To the Editor:
The commentary by Alavi and Werner [1] mentioning our recent paper [2] concludes that ‘it is impossible to visualise and characterise islet cell function and structure with [positron emission tomography] PET’. First, and perhaps it is a matter of misunderstanding, we are not attempting to ‘visualise and characterise islet cell function and structure with PET’. Our objective is limited to determining clinically relevant changes in pancreatic beta cell mass and, in our studies, PET is neither used to visualise islet cell function nor structure. Rather, our use of PET provides an integrated measure of the number of beta cells present in a defined volume of the pancreas. That is, we are measuring beta cell density within the pancreas, which we conclude is clearly an achievable goal even in the face of the biological and technical concerns raised again by Alavi and colleagues, as discussed below:
1. Dispersal of islets throughout the pancreas and relative volume of islets
Dr Alavi has previously raised the concern that PET cannot be used to determine beta cell mass due to the small volume of beta cells within the pancreas and their dispersal throughout the pancreas [1, 3]. We believe that these issues were exceptionally well addressed by Ichise and Harris in a 2011 response [4] to a previous letter to the Editor from Alavi and colleagues [3]. In that response, quantitative imaging of vesicular monoamine transporter type 2 (VMAT2) in beta cells was compared with the measurement of neuroreceptors and transporters in the striatum [4]. Like pancreatic beta cells, dopaminergic terminals occupy a small fraction of the volume of the striatum. Nevertheless, for over 30 years, PET imaging has succeeded to easily image these targets [5]. Further, with the development of higher affinity ligands, which produce a higher contrast, PET has evolved to measure dopamine receptors in cortical regions [6], where the density of dopaminergic terminals (per unit volume) is much lower. Thus, there is clear evidence from 30 years of PET imaging that specific imaging signals representing specific protein targets can be achieved with ligands with appropriately high affinity.

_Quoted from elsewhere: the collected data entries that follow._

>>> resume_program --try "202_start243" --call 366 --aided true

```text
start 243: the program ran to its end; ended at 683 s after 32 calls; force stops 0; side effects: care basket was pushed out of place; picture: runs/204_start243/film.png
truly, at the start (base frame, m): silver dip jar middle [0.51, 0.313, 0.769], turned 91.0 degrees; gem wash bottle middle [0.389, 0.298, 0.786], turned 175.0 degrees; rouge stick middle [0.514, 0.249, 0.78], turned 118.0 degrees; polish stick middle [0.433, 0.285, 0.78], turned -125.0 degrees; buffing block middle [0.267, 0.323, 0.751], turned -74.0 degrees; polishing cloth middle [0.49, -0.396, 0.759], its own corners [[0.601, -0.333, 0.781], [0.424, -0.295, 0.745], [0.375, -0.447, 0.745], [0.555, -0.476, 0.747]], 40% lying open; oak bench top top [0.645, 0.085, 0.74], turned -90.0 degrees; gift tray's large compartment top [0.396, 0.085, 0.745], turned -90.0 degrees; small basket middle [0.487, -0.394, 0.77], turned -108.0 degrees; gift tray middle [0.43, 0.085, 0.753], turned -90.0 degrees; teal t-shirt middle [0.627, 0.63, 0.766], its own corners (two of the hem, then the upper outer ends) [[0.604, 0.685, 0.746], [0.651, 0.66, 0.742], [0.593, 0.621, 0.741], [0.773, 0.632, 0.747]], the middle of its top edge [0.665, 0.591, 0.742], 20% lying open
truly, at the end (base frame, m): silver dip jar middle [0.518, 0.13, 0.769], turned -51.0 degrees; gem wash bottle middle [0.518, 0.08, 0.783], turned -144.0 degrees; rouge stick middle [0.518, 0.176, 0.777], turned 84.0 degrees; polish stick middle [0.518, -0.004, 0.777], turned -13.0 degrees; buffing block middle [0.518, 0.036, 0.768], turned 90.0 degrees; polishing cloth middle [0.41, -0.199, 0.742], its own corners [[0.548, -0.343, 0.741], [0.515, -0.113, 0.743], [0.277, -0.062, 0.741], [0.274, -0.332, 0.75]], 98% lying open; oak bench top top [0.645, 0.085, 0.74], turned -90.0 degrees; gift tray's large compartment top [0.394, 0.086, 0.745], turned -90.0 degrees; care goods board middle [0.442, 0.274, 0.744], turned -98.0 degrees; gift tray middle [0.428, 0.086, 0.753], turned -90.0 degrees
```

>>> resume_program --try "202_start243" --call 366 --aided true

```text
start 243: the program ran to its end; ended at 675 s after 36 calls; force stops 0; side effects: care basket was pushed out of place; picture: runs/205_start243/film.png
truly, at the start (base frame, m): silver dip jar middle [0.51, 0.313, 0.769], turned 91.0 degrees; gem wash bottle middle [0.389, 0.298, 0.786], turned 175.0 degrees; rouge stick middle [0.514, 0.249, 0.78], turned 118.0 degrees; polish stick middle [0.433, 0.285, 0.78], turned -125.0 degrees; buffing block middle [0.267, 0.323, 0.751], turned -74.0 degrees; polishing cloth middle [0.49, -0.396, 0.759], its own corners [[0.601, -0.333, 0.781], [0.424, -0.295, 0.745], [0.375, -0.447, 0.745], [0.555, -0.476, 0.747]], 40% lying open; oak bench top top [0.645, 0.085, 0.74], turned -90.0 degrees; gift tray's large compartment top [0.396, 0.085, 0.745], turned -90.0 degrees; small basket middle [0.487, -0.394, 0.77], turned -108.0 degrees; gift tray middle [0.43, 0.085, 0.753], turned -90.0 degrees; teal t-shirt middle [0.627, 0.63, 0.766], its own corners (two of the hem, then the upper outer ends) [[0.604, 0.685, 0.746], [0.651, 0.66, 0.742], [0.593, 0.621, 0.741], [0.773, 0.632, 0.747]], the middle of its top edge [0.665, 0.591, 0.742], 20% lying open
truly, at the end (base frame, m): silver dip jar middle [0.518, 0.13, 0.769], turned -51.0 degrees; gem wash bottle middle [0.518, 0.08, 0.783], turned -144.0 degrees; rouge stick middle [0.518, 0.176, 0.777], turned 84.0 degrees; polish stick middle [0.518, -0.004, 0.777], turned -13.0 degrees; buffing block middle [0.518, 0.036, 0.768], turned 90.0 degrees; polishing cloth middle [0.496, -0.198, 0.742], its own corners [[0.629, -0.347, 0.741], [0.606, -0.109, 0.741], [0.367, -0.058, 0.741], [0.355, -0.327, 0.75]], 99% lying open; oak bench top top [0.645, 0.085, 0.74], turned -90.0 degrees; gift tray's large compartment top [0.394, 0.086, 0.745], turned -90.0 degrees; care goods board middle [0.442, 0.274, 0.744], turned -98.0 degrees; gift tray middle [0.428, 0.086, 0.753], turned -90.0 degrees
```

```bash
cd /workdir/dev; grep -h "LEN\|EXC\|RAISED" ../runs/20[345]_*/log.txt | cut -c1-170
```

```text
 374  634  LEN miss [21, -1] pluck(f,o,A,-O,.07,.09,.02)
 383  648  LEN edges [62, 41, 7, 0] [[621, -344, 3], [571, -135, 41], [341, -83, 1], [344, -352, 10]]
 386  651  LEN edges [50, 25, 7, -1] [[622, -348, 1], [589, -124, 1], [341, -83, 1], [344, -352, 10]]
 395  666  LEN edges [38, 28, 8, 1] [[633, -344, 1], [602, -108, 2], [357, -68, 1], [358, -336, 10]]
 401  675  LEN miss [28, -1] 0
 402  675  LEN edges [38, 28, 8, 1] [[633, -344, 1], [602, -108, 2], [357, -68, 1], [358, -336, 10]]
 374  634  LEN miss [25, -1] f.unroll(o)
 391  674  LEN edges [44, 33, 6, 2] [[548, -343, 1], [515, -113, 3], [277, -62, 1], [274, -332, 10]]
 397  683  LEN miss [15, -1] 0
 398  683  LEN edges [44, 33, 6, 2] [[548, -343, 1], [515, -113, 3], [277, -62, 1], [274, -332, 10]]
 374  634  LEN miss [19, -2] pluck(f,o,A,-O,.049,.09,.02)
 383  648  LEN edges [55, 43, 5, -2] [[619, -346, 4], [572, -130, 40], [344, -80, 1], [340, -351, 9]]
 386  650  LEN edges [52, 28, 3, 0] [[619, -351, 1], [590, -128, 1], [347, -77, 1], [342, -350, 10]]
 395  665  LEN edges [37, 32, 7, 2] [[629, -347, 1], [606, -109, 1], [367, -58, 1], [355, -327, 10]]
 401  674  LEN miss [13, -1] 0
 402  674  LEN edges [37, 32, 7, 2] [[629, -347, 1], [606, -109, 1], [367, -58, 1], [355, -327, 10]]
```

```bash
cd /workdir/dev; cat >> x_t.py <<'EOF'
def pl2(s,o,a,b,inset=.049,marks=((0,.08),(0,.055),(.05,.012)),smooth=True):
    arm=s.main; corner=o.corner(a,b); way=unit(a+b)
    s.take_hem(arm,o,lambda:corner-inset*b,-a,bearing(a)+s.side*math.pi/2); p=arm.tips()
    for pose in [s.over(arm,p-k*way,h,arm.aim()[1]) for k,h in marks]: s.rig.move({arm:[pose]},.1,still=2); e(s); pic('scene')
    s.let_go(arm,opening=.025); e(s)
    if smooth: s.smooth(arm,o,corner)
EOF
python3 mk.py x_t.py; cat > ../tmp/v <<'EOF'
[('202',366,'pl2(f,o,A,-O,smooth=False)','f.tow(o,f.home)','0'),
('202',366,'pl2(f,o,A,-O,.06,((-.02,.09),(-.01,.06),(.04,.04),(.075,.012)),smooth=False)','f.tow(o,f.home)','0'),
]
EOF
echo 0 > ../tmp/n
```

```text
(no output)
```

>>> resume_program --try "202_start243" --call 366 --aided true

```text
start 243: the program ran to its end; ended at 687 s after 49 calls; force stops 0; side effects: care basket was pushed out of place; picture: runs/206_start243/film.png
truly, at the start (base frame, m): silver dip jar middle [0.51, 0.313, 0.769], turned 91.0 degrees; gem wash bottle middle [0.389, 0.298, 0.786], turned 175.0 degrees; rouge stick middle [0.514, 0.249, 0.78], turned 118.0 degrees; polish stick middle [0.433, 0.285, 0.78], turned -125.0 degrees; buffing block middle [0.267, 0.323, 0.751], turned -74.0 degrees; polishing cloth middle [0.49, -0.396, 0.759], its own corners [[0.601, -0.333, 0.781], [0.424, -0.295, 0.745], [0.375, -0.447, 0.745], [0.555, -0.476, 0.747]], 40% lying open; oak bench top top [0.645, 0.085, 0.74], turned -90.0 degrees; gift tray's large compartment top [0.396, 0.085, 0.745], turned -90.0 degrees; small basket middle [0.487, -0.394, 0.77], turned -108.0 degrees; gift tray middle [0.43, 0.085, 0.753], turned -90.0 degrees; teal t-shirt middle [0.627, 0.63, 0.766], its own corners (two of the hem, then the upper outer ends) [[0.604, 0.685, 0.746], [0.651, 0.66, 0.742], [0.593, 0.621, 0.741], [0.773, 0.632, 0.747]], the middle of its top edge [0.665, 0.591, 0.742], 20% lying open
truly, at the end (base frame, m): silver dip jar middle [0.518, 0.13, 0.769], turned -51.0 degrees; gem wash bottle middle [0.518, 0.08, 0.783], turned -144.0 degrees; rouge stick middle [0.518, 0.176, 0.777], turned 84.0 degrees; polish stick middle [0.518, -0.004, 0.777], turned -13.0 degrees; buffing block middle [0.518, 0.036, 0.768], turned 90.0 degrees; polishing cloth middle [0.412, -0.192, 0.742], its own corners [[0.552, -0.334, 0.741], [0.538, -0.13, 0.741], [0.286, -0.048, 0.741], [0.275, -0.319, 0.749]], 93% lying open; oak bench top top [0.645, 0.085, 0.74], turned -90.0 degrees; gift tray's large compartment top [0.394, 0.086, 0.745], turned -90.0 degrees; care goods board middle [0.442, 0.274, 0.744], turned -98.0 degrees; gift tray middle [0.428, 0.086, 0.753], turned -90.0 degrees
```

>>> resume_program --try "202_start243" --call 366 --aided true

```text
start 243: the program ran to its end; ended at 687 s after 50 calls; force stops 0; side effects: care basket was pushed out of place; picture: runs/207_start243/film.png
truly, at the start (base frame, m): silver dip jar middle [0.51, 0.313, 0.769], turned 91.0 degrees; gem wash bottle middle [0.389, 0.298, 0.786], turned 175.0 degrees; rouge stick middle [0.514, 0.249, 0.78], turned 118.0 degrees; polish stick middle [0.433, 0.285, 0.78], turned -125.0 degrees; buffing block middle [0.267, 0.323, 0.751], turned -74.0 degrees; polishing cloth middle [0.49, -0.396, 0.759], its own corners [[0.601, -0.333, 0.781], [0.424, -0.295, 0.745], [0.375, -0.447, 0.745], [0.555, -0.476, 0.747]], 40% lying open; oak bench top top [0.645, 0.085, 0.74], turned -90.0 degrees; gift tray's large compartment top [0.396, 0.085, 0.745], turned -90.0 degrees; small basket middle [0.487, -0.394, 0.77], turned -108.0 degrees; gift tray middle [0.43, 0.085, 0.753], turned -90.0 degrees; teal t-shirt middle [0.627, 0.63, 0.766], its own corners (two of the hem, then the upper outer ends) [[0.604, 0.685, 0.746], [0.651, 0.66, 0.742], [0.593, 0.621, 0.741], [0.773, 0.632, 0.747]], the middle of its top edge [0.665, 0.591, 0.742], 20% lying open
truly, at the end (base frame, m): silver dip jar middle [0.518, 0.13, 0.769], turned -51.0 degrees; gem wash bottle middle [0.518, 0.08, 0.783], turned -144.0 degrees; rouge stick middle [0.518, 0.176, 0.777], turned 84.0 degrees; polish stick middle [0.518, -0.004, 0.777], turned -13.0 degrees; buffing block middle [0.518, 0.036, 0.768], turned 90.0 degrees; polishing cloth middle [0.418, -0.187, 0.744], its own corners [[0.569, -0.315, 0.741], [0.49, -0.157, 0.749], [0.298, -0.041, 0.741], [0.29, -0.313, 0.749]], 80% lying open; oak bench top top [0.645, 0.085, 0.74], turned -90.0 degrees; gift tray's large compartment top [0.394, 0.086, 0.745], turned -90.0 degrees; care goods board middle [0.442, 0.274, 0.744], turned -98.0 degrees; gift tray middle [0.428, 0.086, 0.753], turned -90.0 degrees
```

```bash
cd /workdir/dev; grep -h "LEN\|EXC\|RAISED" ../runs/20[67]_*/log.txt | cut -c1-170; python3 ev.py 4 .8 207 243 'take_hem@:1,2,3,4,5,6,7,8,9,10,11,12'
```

2. Spatial resolution and partial volume effects
It is well known that PET has finite resolution, based on the finite detector size and post-reconstruction filtering. In our study, we minimised these effects in several ways: (1) by using a high-resolution scanner; (2) by using point-spread function reconstruction to minimise the partial volume effect; and (3) by using thin regions-of-interest to minimise resolution effects (see ESM Fig. 1 in [2]).
3. Motion correction
In PET scans, respiratory and bulk body motion can degrade PET images. In our work, we performed dynamic body motion correction to eliminate the latter issue. With regard to respiratory motion correction, while not applied in our study [1], we and others are developing novel methods for event-by-event respiratory motion correction using external devices or with data-driven techniques [7-9]. These methods will become critical for accurate quantification using dynamic PET in the body.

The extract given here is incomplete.